Но петропавловцы узнали об этом много позже, а пока что жизнь приходила в свое прежнее русло. Возвращались эвакуированные, восстанавливались нанесенные артиллерией «двух великих держав» разрушения. В самом Петропавловске пострадало немного домов — всего 16. За два сражения было убито 37 нижних чинов, ранено 3 офицера и 75 нижних чинов, всего 115 человек. Это, конечно, несравнимо с общими потерями англо-французов, но для маленького гарнизона — весьма существенно, и оплакивал погибших весь город.
Самой тяжелой потерей была кончина героя-князя Александра Максутова, командира третьей, Перешеечной батареи, воистину ставшей для него смертельной. Он тяжело переносил ранение; к тому же начались дожди, в госпитале, построенном из непросушенного леса, все отсырело, раненые простудились. У князя началось воспаление, и 10 сентября он скончался.
Дмитрий не отходил от постели брата, а десятого числа Василий Степанович и Иван Николаевич с трудом увели его, рыдающего, из госпиталя.

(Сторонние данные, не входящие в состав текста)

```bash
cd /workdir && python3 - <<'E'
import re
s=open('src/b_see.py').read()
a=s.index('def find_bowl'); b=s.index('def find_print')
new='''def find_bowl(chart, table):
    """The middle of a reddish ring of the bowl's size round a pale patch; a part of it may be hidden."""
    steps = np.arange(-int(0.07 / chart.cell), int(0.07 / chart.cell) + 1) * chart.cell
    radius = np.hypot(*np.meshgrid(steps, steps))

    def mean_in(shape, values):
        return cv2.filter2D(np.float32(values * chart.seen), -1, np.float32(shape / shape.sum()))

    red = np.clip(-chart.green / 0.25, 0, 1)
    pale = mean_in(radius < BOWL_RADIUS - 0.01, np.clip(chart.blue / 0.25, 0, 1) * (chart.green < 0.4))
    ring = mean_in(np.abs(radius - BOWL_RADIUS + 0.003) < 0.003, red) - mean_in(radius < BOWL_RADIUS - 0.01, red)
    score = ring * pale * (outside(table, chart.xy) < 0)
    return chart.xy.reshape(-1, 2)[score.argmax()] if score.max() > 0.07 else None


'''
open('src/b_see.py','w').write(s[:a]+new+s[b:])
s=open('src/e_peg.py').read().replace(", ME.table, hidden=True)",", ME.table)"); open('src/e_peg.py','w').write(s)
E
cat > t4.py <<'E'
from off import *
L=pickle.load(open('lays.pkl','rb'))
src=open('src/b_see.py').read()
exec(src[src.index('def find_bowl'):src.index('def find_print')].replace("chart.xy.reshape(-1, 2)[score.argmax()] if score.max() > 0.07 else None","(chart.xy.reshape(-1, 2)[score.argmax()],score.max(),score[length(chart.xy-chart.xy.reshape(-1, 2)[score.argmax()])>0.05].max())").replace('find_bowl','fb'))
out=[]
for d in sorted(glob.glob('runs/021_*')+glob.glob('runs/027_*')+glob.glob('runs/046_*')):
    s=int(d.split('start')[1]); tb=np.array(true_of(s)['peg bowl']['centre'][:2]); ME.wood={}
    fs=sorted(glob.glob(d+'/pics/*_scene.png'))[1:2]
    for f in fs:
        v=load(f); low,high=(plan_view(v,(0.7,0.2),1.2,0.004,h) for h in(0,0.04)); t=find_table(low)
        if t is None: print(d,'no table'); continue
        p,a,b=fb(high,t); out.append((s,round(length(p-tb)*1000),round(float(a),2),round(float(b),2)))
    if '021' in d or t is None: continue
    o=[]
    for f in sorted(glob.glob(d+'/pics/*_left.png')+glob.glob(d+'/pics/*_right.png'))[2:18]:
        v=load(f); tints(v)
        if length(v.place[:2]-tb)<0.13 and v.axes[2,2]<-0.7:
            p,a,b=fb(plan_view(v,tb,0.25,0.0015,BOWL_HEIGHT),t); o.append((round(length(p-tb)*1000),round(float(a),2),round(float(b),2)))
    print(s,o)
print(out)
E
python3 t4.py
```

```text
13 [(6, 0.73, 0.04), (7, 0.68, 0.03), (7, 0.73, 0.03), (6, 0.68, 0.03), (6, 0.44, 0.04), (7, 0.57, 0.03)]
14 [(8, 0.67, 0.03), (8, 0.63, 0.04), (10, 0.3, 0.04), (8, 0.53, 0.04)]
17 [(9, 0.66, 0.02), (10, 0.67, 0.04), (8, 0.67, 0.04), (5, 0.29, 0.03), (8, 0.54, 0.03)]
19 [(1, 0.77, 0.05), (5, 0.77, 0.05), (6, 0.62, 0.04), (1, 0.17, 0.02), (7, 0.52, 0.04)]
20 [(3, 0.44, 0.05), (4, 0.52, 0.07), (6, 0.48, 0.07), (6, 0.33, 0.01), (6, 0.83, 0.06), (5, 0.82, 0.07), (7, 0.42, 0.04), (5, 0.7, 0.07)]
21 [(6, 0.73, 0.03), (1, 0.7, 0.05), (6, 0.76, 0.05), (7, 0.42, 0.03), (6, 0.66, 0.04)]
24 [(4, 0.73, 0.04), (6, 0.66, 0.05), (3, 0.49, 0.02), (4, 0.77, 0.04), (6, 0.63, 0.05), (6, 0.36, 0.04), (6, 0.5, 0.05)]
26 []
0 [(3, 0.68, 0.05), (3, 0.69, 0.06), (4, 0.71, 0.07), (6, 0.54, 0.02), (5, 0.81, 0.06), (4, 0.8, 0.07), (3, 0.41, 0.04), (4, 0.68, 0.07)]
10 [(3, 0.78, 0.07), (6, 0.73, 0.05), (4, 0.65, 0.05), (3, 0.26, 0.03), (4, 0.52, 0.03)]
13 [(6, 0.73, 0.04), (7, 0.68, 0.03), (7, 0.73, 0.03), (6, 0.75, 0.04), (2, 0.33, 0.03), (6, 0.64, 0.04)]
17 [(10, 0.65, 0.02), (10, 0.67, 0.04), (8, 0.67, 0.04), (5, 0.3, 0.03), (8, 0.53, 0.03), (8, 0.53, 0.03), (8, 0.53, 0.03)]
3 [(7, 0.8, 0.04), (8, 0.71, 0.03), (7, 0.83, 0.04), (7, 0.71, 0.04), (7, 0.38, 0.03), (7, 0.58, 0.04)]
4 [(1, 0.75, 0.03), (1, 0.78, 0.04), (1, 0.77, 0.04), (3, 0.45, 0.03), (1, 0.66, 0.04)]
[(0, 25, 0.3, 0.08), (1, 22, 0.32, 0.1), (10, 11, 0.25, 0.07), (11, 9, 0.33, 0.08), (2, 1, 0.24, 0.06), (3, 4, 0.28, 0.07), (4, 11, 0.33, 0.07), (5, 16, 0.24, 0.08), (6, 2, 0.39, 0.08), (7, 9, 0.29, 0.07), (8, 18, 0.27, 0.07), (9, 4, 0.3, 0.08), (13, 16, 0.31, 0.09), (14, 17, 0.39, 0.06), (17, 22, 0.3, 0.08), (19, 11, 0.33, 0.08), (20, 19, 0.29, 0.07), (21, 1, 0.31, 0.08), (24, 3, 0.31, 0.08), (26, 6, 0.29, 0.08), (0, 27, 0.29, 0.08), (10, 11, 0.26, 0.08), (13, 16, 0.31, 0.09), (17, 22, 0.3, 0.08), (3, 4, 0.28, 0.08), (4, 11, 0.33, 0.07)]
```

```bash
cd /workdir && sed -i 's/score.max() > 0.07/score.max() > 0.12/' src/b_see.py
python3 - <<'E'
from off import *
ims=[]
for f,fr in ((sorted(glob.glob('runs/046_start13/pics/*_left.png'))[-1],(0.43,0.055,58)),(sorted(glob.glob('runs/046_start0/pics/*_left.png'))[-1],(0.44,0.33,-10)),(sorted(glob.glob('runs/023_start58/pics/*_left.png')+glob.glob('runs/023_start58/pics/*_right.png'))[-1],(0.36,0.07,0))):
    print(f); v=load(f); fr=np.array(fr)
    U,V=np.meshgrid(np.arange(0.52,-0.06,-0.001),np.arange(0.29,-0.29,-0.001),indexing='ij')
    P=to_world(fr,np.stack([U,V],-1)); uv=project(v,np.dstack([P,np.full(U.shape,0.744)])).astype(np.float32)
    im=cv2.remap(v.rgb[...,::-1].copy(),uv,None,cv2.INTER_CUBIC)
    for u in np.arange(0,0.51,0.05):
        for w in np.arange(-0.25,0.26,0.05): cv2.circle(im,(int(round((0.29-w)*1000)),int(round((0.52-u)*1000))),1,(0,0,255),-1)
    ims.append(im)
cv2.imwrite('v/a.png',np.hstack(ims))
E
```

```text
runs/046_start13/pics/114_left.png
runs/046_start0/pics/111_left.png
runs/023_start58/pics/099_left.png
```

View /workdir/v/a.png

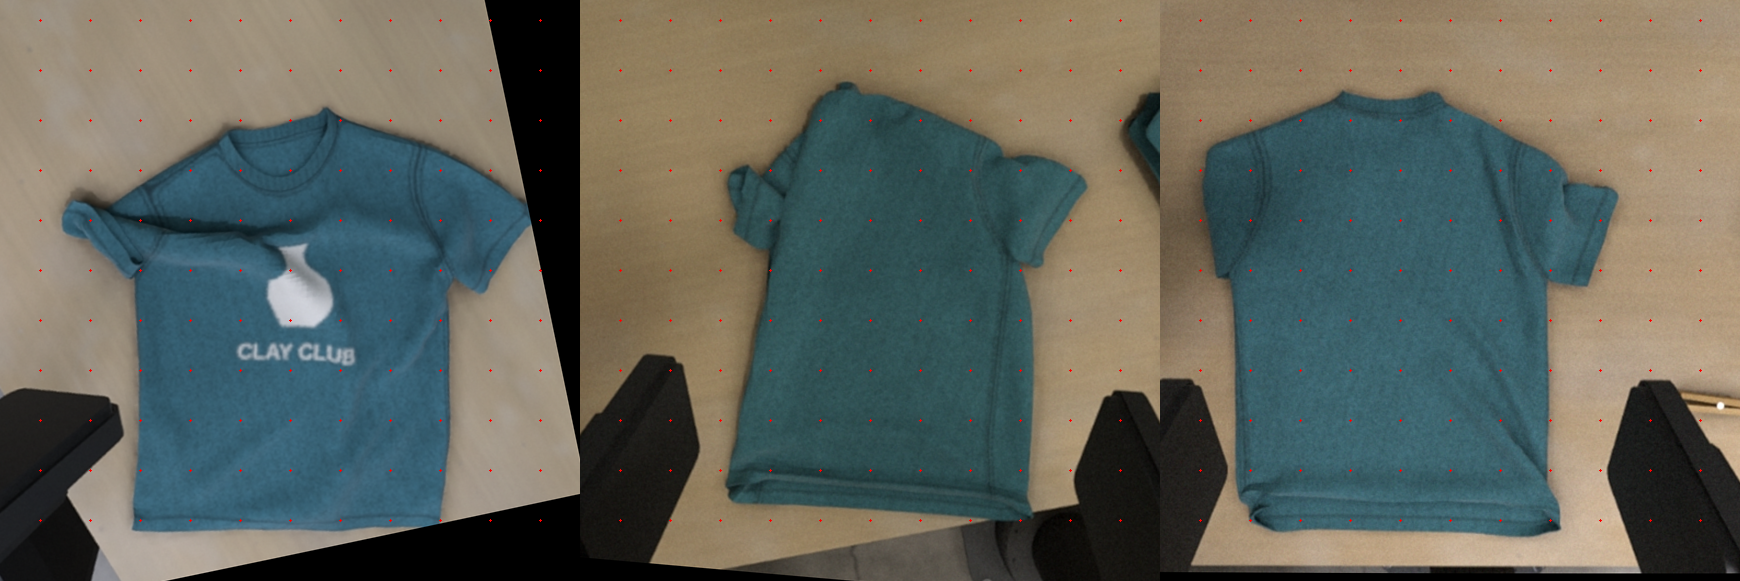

Завойко повел их с Изыльметьевым к себе и почти насильно заставил лейтенанта выпить стакан водки. Юлия Егоровна накрыла стол, но Дмитрий не притронулся к еде. Он выпил еще стакан и весь вечер просидел, уставившись в «красный угол», где теплилась лампада перед иконой Александра Невского. А потом упал головой на стол и уснул мертвым сном. Проснулся лишь на следующий день после обеда.